その頃、ダークホールが出現した町、テルミネでは例の如くオーガが大量発生していた。自衛団と近くの駐屯地から見回りに来ていた騎士団が力を合わせ、何とか建物の中への侵入を防いでいる。住民は出歩いている時間ではなかったため、家の中で息を潜めているが、いつ侵入してくるのかと皆怯えている。自衛団と騎士団も住民を避難させる余裕はない。
「ねえ、ママ。あの鬼たち、お家の中には入ってこない?」
「ええ、大丈夫よ。すぐに居なくなるわ。だから静かにして隠れていましょうね。」
「うん、分かった。」
時間と共に、自衛団と騎士団の連合軍は疲れの色が見え始め、オーガは徐々に数を増やしている。そしてついにその時が来た。ドーンという大きな音と共に、ひとつの建物の扉が破られた。
「ギャーーー!」
「いやーーーー!」
「やめろ!」
ガッシャーン。
住民と思われる人の悲鳴と何かが割れる音が町に響き渡り、一斉にパニックに陥る。住民たちが建物から飛び出して、オーガから逃げ回る。それまでも苦戦していた連合軍は、住民を守りながらの戦いとなり、更に窮地に立たされる。
ガラガラガラ……グシャ。
「……っ!」
「ママ!大丈夫?」
母親の足が上から降ってきた瓦礫の下敷きになった。直ぐに母子で瓦礫を下ろすが、足は変な方向に曲がっていて恐らく折れているのであろう。

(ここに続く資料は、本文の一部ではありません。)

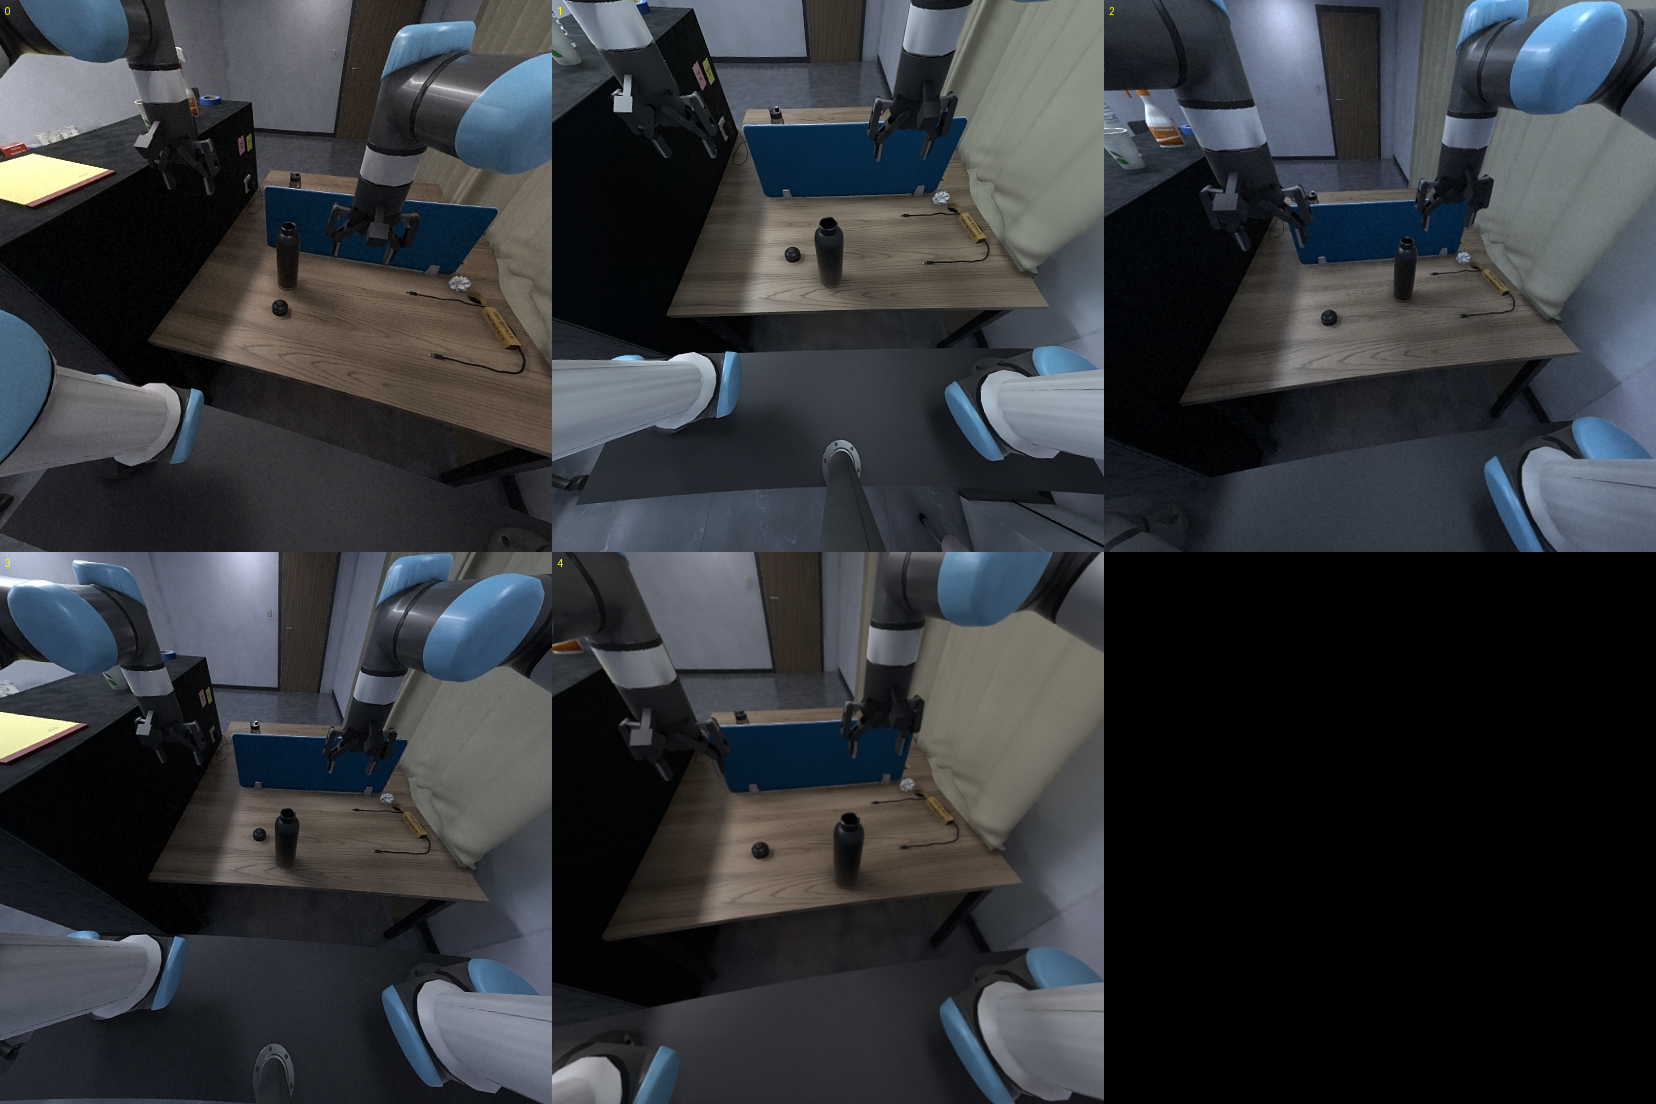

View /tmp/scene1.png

「……ごめんね、この足じゃもう逃げ切れないわ。1人で行ける?」
「嫌だ!ママと離れたくない。」
「そう……ごめんね。」
「ウグググゥゥーーー。」
足を怪我した母子の元にお腹を空かせたオーガが近づく。
「あああ…。」
母子はお尻をつけたまま後ずさるが、その距離はどんどん縮まる。とうとう背中が壁につき、母親が子どもを抱きしめる。
「ごめん、ごめんね。」
「グガァァァァア!」
「【土魔術 重力増大】」
ドシーン。ズシャー。
地面に這いつくばったオーガをバトルアックスで一刀両断したのはもちろんシルヴィアである。
「間に合いましたね。」
「あ、ありがとうございます。」
「【白魔術 治癒】」
シルヴィアの手からキラキラとした光が放たれる。
「足が…。」
「治しました。」
母親の足を一瞬で治療する。魔法薬でゆっくり治した方が綺麗に治るのだが、そんな事は言っていられない。
「立つ!」
「「はい!」」
シルヴィアの声で母子は勢いよく立ち上がる。
「痛みは?!」
「ありません!」
「じゃあ、走って逃げる!」
「「はい!」」
しっかりとした足取りで駆ける母子の背中に向かって、シルヴィアは叫ぶ。
「絶対に逃げ切ってください!何があっても諦めない事!」
「「はい!」」
走り去る母子を見送りつつ現状をさっと確認する。
「さて、人に諦めるなど叱咤激励してしまいましたし、私たちも諦めるわけにはいきませんね。この地獄を何とかしましょうか。」
「ヴィア、早すぎるよ。」
「ヴィアが乗ると馬も早くなるのね。」
「自分の馬だけ魔術をかけたな。」
「すみません、悲鳴が聞こえたので咄嗟に飛び出してしまいました。」
「さて、どうしようかな。」
いつの間にか追いついた他の6人がシルヴィアに並ぶ。
「ここは我々が引き受ける!自衛団並びに騎士団は住民の避難へ回れ!」
「「「「はっ!」」」」
珍しくアーノルドが指揮を取る。騎士団への影響力はエミリオよりもアーノルドの方が大きいのかもしれない。一斉に返事が返り、住民の誘導を始める。
「さて、我々は我々のやる事をやりましょう。」
「オーガを一体でも多く倒す。」
「ダークホールの前までイレーネを連れて行く。」
「行こう!」
7人は町の中心部に向かって進み始めた。